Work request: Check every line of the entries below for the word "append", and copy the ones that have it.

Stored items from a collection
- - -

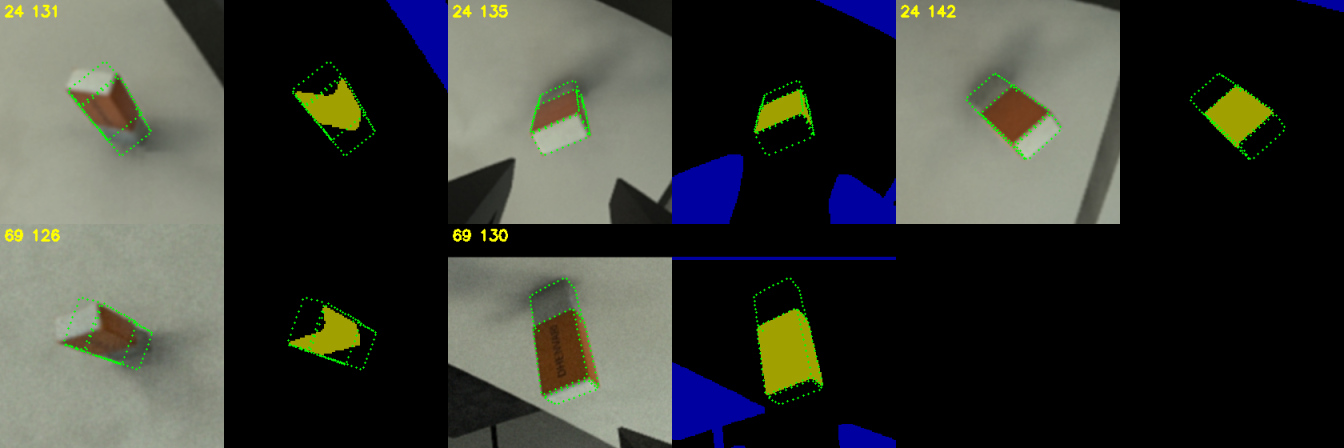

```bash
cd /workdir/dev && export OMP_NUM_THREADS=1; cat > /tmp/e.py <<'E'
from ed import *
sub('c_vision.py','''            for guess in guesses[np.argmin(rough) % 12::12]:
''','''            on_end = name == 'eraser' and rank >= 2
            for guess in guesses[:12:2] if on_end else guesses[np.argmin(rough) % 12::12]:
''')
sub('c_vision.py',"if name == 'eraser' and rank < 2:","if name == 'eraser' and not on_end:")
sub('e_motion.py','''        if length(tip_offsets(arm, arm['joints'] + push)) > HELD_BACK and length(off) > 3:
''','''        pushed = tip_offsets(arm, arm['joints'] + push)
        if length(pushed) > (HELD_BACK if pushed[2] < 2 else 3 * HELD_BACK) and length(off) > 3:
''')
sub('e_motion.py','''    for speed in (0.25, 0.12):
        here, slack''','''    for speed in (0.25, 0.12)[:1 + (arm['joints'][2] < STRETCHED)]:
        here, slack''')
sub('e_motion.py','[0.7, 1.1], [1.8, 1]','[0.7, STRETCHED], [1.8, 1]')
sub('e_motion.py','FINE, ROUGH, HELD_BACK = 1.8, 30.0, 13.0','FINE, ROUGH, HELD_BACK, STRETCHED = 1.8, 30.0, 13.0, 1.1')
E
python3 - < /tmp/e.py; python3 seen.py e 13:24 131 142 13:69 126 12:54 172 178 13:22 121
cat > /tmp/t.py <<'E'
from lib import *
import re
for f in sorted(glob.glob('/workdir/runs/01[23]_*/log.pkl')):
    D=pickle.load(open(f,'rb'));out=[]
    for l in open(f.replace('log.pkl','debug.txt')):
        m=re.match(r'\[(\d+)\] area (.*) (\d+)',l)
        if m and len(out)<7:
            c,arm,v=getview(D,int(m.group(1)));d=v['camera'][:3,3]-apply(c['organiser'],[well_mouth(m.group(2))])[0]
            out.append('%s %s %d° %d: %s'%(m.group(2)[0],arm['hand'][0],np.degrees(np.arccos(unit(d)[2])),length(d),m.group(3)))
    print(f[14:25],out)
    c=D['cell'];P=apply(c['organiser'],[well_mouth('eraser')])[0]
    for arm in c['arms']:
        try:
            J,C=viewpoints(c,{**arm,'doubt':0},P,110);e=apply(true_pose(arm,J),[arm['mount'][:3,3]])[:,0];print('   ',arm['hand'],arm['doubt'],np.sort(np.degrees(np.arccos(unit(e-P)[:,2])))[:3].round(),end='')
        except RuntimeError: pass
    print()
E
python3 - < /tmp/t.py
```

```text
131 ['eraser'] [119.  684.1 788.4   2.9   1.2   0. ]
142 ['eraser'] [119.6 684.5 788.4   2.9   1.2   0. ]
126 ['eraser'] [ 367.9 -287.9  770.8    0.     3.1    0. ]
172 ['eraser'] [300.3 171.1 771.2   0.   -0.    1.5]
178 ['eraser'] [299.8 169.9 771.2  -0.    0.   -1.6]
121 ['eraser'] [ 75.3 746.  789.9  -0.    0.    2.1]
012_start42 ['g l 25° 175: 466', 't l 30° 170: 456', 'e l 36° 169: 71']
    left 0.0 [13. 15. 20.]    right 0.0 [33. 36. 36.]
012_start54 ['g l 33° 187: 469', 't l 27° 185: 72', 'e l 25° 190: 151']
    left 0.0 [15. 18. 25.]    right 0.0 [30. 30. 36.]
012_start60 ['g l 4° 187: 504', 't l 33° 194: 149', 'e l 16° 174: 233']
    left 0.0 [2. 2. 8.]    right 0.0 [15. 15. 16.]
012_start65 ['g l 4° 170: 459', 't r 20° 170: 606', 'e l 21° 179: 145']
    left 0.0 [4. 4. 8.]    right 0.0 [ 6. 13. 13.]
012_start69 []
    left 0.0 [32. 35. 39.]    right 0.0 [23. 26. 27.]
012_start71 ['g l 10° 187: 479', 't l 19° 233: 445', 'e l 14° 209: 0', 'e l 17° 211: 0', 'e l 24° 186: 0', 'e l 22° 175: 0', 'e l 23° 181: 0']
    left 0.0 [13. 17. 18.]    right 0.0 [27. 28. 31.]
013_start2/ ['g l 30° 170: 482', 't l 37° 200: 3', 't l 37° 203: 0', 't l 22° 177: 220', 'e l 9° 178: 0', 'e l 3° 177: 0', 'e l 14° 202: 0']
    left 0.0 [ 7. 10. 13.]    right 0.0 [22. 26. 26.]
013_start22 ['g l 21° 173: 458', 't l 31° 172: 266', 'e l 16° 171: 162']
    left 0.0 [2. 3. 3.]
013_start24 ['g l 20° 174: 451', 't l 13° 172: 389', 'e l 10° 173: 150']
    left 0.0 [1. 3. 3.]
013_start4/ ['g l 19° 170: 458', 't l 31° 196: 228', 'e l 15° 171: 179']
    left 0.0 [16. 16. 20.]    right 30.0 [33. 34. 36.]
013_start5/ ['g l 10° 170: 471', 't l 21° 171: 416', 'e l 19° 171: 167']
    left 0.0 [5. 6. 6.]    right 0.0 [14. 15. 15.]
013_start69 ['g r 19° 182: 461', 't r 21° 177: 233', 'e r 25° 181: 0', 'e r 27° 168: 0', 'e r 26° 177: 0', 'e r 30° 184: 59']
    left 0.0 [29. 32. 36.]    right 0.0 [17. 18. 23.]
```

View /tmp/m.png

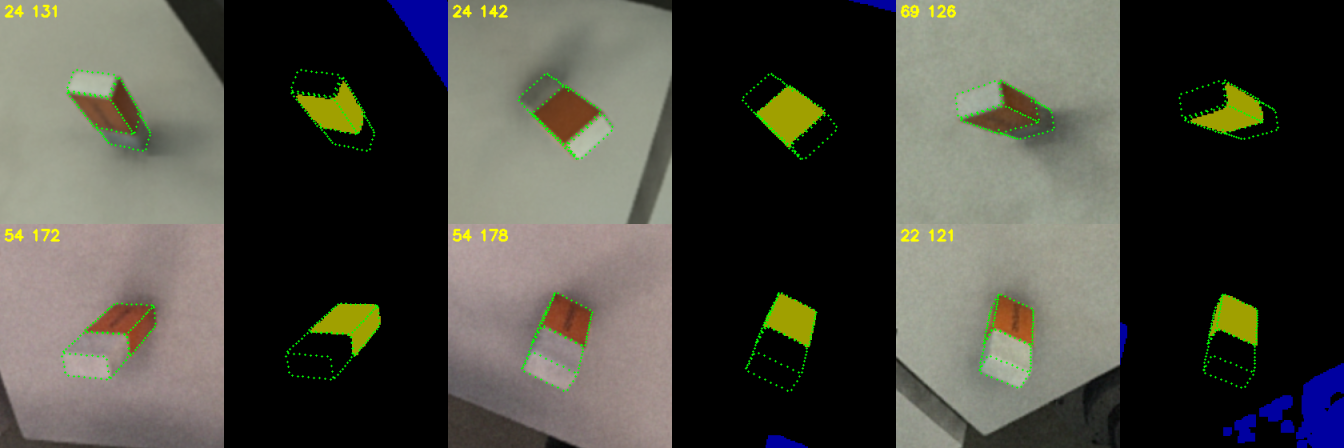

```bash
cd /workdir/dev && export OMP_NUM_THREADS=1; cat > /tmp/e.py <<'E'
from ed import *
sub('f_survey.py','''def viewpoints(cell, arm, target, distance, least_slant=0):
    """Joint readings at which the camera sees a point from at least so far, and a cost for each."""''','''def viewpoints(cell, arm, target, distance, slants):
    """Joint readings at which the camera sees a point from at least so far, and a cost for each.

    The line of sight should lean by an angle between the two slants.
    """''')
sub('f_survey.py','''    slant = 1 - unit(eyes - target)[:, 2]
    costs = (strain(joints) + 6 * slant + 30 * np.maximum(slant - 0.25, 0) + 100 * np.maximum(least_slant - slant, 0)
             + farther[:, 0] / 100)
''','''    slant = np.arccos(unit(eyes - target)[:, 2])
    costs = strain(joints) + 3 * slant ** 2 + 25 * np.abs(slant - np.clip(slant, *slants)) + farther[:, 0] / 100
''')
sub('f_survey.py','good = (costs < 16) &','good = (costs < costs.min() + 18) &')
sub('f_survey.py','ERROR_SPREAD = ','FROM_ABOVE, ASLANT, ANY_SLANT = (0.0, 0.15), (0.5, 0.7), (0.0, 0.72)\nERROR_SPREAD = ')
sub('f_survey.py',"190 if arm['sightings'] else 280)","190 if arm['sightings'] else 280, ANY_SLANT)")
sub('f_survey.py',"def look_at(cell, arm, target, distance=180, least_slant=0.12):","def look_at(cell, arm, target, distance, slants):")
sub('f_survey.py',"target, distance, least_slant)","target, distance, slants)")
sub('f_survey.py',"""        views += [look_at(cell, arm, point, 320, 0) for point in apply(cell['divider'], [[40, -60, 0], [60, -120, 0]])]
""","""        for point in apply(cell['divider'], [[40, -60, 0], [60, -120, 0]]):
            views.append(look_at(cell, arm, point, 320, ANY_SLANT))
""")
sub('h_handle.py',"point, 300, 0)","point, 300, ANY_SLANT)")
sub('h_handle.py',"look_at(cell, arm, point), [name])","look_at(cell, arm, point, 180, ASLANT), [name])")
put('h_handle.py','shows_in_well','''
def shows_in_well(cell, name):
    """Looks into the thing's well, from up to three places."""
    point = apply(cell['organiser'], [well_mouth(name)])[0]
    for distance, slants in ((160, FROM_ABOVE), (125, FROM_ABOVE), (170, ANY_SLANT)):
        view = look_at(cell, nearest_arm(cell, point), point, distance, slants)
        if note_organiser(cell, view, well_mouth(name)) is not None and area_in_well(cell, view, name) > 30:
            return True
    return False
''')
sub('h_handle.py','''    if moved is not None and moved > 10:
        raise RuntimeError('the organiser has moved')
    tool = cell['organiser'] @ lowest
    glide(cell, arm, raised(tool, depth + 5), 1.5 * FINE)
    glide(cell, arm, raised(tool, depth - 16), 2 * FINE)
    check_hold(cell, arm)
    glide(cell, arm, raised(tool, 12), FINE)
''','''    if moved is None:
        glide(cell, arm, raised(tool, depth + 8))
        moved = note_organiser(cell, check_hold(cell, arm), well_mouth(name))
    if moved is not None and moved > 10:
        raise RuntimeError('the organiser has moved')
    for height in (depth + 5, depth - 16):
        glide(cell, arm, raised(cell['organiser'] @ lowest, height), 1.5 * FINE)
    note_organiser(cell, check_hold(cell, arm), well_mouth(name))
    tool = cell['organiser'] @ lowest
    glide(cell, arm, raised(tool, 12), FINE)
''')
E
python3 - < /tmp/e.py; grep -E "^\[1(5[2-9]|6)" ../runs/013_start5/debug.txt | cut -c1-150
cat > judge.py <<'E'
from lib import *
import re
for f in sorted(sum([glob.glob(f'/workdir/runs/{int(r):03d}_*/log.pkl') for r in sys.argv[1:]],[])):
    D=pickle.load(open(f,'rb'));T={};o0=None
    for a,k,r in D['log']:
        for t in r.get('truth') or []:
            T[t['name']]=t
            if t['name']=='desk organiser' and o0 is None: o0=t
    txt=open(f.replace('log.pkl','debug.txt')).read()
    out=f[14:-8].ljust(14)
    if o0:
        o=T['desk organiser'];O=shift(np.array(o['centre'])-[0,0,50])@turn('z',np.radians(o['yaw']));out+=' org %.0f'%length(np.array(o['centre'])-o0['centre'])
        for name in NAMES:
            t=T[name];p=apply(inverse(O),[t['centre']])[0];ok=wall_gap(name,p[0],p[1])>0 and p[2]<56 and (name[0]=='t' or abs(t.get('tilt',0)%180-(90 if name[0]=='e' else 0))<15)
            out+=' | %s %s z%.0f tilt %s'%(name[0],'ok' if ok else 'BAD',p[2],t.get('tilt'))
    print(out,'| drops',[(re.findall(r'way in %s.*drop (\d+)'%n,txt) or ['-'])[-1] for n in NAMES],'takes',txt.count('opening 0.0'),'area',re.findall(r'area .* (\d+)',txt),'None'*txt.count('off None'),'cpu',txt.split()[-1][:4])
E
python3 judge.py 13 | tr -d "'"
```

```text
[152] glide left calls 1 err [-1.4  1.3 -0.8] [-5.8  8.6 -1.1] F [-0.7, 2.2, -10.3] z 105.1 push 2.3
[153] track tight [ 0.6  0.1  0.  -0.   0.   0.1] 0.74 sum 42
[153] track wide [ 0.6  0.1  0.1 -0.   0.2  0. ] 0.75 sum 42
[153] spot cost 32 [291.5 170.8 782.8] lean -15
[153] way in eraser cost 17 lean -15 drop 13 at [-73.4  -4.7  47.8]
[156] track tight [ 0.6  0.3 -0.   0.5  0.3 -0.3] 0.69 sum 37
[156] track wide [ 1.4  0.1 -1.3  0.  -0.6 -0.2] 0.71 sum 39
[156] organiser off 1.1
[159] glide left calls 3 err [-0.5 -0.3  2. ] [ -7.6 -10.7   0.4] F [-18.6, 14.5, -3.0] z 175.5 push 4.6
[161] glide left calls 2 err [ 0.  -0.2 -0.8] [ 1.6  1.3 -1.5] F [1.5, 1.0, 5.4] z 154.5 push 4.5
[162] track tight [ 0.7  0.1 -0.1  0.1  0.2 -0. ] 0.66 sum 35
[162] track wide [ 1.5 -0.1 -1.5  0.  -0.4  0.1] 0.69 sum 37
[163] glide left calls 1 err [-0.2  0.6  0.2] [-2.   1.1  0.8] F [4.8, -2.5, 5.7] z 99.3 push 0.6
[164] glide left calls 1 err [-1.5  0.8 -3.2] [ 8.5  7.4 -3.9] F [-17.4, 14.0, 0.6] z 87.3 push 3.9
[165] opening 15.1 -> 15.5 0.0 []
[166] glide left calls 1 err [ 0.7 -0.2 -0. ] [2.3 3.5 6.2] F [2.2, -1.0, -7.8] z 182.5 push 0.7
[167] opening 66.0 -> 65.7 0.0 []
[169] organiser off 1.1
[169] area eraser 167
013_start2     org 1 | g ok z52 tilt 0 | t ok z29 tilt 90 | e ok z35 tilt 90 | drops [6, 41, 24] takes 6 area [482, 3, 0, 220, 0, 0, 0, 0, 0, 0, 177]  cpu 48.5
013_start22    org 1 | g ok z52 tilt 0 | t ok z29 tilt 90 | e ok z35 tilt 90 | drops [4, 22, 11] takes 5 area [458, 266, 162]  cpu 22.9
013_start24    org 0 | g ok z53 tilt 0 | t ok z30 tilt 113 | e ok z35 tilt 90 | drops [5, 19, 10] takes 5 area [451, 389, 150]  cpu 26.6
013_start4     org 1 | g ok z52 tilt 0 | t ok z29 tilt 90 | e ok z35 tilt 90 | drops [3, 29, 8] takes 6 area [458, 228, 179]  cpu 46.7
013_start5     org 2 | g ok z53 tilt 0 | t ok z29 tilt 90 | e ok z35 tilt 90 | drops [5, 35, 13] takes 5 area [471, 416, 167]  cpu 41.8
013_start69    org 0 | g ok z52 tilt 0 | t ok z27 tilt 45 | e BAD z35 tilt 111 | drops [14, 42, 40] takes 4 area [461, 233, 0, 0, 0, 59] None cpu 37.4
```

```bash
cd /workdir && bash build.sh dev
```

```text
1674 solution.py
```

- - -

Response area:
            out.append('%s %s %d° %d: %s'%(m.group(2)[0],arm['hand'][0],np.degrees(np.arccos(unit(d)[2])),length(d),m.group(3)))
            views.append(look_at(cell, arm, point, 320, ANY_SLANT))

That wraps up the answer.